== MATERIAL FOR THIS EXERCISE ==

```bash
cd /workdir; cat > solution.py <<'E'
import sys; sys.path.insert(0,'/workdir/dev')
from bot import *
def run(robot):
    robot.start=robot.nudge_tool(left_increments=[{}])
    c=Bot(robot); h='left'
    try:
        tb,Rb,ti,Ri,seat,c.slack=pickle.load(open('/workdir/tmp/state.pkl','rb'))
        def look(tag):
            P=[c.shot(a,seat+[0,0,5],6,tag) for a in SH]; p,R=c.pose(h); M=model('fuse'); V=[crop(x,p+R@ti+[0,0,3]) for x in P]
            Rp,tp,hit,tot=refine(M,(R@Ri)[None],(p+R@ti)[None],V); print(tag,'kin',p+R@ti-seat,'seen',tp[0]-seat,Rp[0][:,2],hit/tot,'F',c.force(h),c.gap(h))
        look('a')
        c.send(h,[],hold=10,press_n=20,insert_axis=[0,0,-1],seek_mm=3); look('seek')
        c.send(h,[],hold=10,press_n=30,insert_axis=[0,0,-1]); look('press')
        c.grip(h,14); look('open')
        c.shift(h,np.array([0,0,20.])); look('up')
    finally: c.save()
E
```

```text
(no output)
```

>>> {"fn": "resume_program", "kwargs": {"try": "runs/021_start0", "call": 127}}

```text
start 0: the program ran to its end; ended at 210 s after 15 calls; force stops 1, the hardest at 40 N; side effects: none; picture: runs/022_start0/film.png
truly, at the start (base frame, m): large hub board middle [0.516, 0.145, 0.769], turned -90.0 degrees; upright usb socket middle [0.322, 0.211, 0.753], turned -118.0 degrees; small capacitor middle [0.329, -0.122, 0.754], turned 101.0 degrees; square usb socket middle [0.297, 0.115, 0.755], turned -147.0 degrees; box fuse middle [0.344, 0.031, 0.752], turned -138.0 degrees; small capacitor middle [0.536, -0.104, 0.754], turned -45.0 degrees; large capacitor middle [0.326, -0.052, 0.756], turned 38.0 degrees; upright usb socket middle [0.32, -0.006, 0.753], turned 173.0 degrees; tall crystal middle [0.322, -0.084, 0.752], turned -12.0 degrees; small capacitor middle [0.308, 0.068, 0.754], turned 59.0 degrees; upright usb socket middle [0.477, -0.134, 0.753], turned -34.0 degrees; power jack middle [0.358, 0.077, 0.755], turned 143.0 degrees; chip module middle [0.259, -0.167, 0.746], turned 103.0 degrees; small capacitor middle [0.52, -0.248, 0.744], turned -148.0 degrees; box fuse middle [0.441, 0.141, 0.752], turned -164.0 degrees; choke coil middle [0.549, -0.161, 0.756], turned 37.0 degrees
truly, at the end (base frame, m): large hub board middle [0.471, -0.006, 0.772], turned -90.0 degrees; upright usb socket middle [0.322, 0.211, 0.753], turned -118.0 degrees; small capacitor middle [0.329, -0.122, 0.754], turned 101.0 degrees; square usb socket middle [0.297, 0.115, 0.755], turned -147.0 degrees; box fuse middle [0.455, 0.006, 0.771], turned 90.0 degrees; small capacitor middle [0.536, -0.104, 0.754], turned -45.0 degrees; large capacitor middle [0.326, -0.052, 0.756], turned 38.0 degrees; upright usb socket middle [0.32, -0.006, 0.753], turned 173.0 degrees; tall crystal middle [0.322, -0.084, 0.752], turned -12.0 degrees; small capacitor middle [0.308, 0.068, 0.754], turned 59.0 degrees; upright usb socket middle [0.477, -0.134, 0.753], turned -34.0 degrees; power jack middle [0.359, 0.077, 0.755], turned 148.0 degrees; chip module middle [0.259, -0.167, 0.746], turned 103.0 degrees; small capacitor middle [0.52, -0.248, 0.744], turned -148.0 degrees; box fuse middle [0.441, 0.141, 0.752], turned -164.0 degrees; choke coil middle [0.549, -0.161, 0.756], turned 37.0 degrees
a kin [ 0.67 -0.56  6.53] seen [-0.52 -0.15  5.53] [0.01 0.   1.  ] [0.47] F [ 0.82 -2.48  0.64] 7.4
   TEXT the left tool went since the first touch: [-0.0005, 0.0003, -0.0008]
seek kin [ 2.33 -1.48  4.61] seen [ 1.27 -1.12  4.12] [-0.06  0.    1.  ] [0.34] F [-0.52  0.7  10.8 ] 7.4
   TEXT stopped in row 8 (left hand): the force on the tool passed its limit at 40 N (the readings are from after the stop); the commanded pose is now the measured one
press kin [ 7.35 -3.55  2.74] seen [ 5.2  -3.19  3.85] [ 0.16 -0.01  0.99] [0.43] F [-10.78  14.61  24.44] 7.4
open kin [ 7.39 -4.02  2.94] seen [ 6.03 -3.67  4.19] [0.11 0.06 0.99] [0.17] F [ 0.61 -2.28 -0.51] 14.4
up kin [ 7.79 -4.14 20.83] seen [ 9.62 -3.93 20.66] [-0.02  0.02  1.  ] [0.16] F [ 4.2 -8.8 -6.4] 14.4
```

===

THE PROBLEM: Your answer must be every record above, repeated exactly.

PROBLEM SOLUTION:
```bash
cd /workdir; cat > solution.py <<'E'
import sys; sys.path.insert(0,'/workdir/dev')
from bot import *
def run(robot):
    robot.start=robot.nudge_tool(left_increments=[{}])
    c=Bot(robot); h='left'
    try:
        tb,Rb,ti,Ri,seat,c.slack=pickle.load(open('/workdir/tmp/state.pkl','rb'))
        def look(tag):
            P=[c.shot(a,seat+[0,0,5],6,tag) for a in SH]; p,R=c.pose(h); M=model('fuse'); V=[crop(x,p+R@ti+[0,0,3]) for x in P]
            Rp,tp,hit,tot=refine(M,(R@Ri)[None],(p+R@ti)[None],V); print(tag,'kin',p+R@ti-seat,'seen',tp[0]-seat,Rp[0][:,2],hit/tot,'F',c.force(h),c.gap(h))
        look('a')
        c.send(h,[],hold=10,press_n=20,insert_axis=[0,0,-1],seek_mm=3); look('seek')
        c.send(h,[],hold=10,press_n=30,insert_axis=[0,0,-1]); look('press')
        c.grip(h,14); look('open')
        c.shift(h,np.array([0,0,20.])); look('up')
    finally: c.save()
E
```

```text
(no output)
```

>>> {"fn": "resume_program", "kwargs": {"try": "runs/021_start0", "call": 127}}

```text
start 0: the program ran to its end; ended at 210 s after 15 calls; force stops 1, the hardest at 40 N; side effects: none; picture: runs/022_start0/film.png
truly, at the start (base frame, m): large hub board middle [0.516, 0.145, 0.769], turned -90.0 degrees; upright usb socket middle [0.322, 0.211, 0.753], turned -118.0 degrees; small capacitor middle [0.329, -0.122, 0.754], turned 101.0 degrees; square usb socket middle [0.297, 0.115, 0.755], turned -147.0 degrees; box fuse middle [0.344, 0.031, 0.752], turned -138.0 degrees; small capacitor middle [0.536, -0.104, 0.754], turned -45.0 degrees; large capacitor middle [0.326, -0.052, 0.756], turned 38.0 degrees; upright usb socket middle [0.32, -0.006, 0.753], turned 173.0 degrees; tall crystal middle [0.322, -0.084, 0.752], turned -12.0 degrees; small capacitor middle [0.308, 0.068, 0.754], turned 59.0 degrees; upright usb socket middle [0.477, -0.134, 0.753], turned -34.0 degrees; power jack middle [0.358, 0.077, 0.755], turned 143.0 degrees; chip module middle [0.259, -0.167, 0.746], turned 103.0 degrees; small capacitor middle [0.52, -0.248, 0.744], turned -148.0 degrees; box fuse middle [0.441, 0.141, 0.752], turned -164.0 degrees; choke coil middle [0.549, -0.161, 0.756], turned 37.0 degrees
truly, at the end (base frame, m): large hub board middle [0.471, -0.006, 0.772], turned -90.0 degrees; upright usb socket middle [0.322, 0.211, 0.753], turned -118.0 degrees; small capacitor middle [0.329, -0.122, 0.754], turned 101.0 degrees; square usb socket middle [0.297, 0.115, 0.755], turned -147.0 degrees; box fuse middle [0.455, 0.006, 0.771], turned 90.0 degrees; small capacitor middle [0.536, -0.104, 0.754], turned -45.0 degrees; large capacitor middle [0.326, -0.052, 0.756], turned 38.0 degrees; upright usb socket middle [0.32, -0.006, 0.753], turned 173.0 degrees; tall crystal middle [0.322, -0.084, 0.752], turned -12.0 degrees; small capacitor middle [0.308, 0.068, 0.754], turned 59.0 degrees; upright usb socket middle [0.477, -0.134, 0.753], turned -34.0 degrees; power jack middle [0.359, 0.077, 0.755], turned 148.0 degrees; chip module middle [0.259, -0.167, 0.746], turned 103.0 degrees; small capacitor middle [0.52, -0.248, 0.744], turned -148.0 degrees; box fuse middle [0.441, 0.141, 0.752], turned -164.0 degrees; choke coil middle [0.549, -0.161, 0.756], turned 37.0 degrees
a kin [ 0.67 -0.56  6.53] seen [-0.52 -0.15  5.53] [0.01 0.   1.  ] [0.47] F [ 0.82 -2.48  0.64] 7.4
   TEXT the left tool went since the first touch: [-0.0005, 0.0003, -0.0008]
seek kin [ 2.33 -1.48  4.61] seen [ 1.27 -1.12  4.12] [-0.06  0.    1.  ] [0.34] F [-0.52  0.7  10.8 ] 7.4
   TEXT stopped in row 8 (left hand): the force on the tool passed its limit at 40 N (the readings are from after the stop); the commanded pose is now the measured one
press kin [ 7.35 -3.55  2.74] seen [ 5.2  -3.19  3.85] [ 0.16 -0.01  0.99] [0.43] F [-10.78  14.61  24.44] 7.4
open kin [ 7.39 -4.02  2.94] seen [ 6.03 -3.67  4.19] [0.11 0.06 0.99] [0.17] F [ 0.61 -2.28 -0.51] 14.4
up kin [ 7.79 -4.14 20.83] seen [ 9.62 -3.93 20.66] [-0.02  0.02  1.  ] [0.16] F [ 4.2 -8.8 -6.4] 14.4
```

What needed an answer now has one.